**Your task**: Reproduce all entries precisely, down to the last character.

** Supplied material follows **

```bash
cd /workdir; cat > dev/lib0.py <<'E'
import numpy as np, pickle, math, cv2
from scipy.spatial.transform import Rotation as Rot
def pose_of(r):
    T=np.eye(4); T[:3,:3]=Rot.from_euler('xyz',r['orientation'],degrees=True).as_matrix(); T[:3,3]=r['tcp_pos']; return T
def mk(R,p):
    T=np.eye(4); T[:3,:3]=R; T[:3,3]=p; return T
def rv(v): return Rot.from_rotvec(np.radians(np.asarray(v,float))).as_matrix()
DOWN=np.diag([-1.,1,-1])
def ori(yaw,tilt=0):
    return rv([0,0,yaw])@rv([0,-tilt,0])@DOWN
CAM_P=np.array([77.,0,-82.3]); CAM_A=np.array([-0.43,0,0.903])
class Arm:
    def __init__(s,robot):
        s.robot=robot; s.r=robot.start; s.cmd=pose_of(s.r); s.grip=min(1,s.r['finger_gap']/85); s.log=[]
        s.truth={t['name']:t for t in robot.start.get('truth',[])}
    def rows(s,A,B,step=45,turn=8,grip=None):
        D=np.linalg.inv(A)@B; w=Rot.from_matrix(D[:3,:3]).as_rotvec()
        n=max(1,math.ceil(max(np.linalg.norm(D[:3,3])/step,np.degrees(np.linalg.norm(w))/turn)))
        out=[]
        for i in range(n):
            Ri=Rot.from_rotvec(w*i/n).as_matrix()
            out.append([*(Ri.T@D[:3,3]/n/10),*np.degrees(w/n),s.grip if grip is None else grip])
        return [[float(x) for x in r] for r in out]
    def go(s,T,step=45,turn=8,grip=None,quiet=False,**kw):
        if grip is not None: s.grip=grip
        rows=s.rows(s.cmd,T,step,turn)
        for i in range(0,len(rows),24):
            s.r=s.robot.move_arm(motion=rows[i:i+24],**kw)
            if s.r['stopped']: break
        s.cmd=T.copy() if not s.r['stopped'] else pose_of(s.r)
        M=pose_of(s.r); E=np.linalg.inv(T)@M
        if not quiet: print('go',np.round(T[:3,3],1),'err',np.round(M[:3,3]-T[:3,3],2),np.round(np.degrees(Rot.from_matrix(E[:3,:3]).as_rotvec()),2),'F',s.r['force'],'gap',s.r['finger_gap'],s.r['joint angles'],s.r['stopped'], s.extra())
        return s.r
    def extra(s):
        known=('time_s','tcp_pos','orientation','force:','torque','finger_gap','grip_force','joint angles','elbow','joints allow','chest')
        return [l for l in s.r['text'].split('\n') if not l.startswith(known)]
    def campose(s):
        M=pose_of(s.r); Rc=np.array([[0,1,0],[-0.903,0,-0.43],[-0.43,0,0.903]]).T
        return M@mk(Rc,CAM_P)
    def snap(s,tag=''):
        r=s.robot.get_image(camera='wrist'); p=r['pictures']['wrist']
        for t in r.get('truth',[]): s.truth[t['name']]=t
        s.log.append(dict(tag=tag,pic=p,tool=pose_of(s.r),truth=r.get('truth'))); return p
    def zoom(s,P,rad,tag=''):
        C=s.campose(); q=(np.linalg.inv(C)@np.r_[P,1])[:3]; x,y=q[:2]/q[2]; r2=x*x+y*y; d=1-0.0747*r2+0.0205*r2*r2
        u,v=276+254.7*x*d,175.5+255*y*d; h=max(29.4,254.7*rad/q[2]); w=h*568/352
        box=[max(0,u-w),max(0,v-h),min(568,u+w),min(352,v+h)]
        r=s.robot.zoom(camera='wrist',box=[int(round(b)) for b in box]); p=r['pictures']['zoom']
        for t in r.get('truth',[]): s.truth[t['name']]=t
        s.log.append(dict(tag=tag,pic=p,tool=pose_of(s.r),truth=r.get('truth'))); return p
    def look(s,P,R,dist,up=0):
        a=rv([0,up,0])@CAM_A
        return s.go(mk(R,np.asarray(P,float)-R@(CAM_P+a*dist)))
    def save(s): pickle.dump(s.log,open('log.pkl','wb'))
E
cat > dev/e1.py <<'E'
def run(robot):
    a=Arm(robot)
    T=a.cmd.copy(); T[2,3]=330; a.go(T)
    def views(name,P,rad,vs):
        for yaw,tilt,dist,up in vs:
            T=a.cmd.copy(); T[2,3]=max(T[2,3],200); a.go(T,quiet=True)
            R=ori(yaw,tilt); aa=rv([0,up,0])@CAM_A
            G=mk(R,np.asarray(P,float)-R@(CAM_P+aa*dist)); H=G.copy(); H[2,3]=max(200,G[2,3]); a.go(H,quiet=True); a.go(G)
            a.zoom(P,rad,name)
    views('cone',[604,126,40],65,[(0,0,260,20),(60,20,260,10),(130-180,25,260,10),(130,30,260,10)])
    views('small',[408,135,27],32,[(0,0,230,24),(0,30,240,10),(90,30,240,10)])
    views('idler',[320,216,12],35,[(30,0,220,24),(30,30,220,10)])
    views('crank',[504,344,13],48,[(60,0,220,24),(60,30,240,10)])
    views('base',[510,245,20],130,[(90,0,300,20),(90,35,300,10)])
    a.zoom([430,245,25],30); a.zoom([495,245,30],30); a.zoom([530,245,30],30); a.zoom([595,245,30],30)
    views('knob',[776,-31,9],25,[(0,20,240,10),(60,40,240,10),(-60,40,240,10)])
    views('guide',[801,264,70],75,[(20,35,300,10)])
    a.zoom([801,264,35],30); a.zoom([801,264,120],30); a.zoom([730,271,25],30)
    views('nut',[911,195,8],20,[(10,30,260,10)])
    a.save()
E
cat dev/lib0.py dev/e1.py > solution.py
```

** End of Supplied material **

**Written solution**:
```bash
cd /workdir; cat > dev/lib0.py <<'E'
import numpy as np, pickle, math, cv2
from scipy.spatial.transform import Rotation as Rot
def pose_of(r):
    T=np.eye(4); T[:3,:3]=Rot.from_euler('xyz',r['orientation'],degrees=True).as_matrix(); T[:3,3]=r['tcp_pos']; return T
def mk(R,p):
    T=np.eye(4); T[:3,:3]=R; T[:3,3]=p; return T
def rv(v): return Rot.from_rotvec(np.radians(np.asarray(v,float))).as_matrix()
DOWN=np.diag([-1.,1,-1])
def ori(yaw,tilt=0):
    return rv([0,0,yaw])@rv([0,-tilt,0])@DOWN
CAM_P=np.array([77.,0,-82.3]); CAM_A=np.array([-0.43,0,0.903])
class Arm:
    def __init__(s,robot):
        s.robot=robot; s.r=robot.start; s.cmd=pose_of(s.r); s.grip=min(1,s.r['finger_gap']/85); s.log=[]
        s.truth={t['name']:t for t in robot.start.get('truth',[])}
    def rows(s,A,B,step=45,turn=8,grip=None):
        D=np.linalg.inv(A)@B; w=Rot.from_matrix(D[:3,:3]).as_rotvec()
        n=max(1,math.ceil(max(np.linalg.norm(D[:3,3])/step,np.degrees(np.linalg.norm(w))/turn)))
        out=[]
        for i in range(n):
            Ri=Rot.from_rotvec(w*i/n).as_matrix()
            out.append([*(Ri.T@D[:3,3]/n/10),*np.degrees(w/n),s.grip if grip is None else grip])
        return [[float(x) for x in r] for r in out]
    def go(s,T,step=45,turn=8,grip=None,quiet=False,**kw):
        if grip is not None: s.grip=grip
        rows=s.rows(s.cmd,T,step,turn)
        for i in range(0,len(rows),24):
            s.r=s.robot.move_arm(motion=rows[i:i+24],**kw)
            if s.r['stopped']: break
        s.cmd=T.copy() if not s.r['stopped'] else pose_of(s.r)
        M=pose_of(s.r); E=np.linalg.inv(T)@M
        if not quiet: print('go',np.round(T[:3,3],1),'err',np.round(M[:3,3]-T[:3,3],2),np.round(np.degrees(Rot.from_matrix(E[:3,:3]).as_rotvec()),2),'F',s.r['force'],'gap',s.r['finger_gap'],s.r['joint angles'],s.r['stopped'], s.extra())
        return s.r
    def extra(s):
        known=('time_s','tcp_pos','orientation','force:','torque','finger_gap','grip_force','joint angles','elbow','joints allow','chest')
        return [l for l in s.r['text'].split('\n') if not l.startswith(known)]
    def campose(s):
        M=pose_of(s.r); Rc=np.array([[0,1,0],[-0.903,0,-0.43],[-0.43,0,0.903]]).T
        return M@mk(Rc,CAM_P)
    def snap(s,tag=''):
        r=s.robot.get_image(camera='wrist'); p=r['pictures']['wrist']
        for t in r.get('truth',[]): s.truth[t['name']]=t
        s.log.append(dict(tag=tag,pic=p,tool=pose_of(s.r),truth=r.get('truth'))); return p
    def zoom(s,P,rad,tag=''):
        C=s.campose(); q=(np.linalg.inv(C)@np.r_[P,1])[:3]; x,y=q[:2]/q[2]; r2=x*x+y*y; d=1-0.0747*r2+0.0205*r2*r2
        u,v=276+254.7*x*d,175.5+255*y*d; h=max(29.4,254.7*rad/q[2]); w=h*568/352
        box=[max(0,u-w),max(0,v-h),min(568,u+w),min(352,v+h)]
        r=s.robot.zoom(camera='wrist',box=[int(round(b)) for b in box]); p=r['pictures']['zoom']
        for t in r.get('truth',[]): s.truth[t['name']]=t
        s.log.append(dict(tag=tag,pic=p,tool=pose_of(s.r),truth=r.get('truth'))); return p
    def look(s,P,R,dist,up=0):
        a=rv([0,up,0])@CAM_A
        return s.go(mk(R,np.asarray(P,float)-R@(CAM_P+a*dist)))
    def save(s): pickle.dump(s.log,open('log.pkl','wb'))
E
cat > dev/e1.py <<'E'
def run(robot):
    a=Arm(robot)
    T=a.cmd.copy(); T[2,3]=330; a.go(T)
    def views(name,P,rad,vs):
        for yaw,tilt,dist,up in vs:
            T=a.cmd.copy(); T[2,3]=max(T[2,3],200); a.go(T,quiet=True)
            R=ori(yaw,tilt); aa=rv([0,up,0])@CAM_A
            G=mk(R,np.asarray(P,float)-R@(CAM_P+aa*dist)); H=G.copy(); H[2,3]=max(200,G[2,3]); a.go(H,quiet=True); a.go(G)
            a.zoom(P,rad,name)
    views('cone',[604,126,40],65,[(0,0,260,20),(60,20,260,10),(130-180,25,260,10),(130,30,260,10)])
    views('small',[408,135,27],32,[(0,0,230,24),(0,30,240,10),(90,30,240,10)])
    views('idler',[320,216,12],35,[(30,0,220,24),(30,30,220,10)])
    views('crank',[504,344,13],48,[(60,0,220,24),(60,30,240,10)])
    views('base',[510,245,20],130,[(90,0,300,20),(90,35,300,10)])
    a.zoom([430,245,25],30); a.zoom([495,245,30],30); a.zoom([530,245,30],30); a.zoom([595,245,30],30)
    views('knob',[776,-31,9],25,[(0,20,240,10),(60,40,240,10),(-60,40,240,10)])
    views('guide',[801,264,70],75,[(20,35,300,10)])
    a.zoom([801,264,35],30); a.zoom([801,264,120],30); a.zoom([730,271,25],30)
    views('nut',[911,195,8],20,[(10,30,260,10)])
    a.save()
E
cat dev/lib0.py dev/e1.py > solution.py
```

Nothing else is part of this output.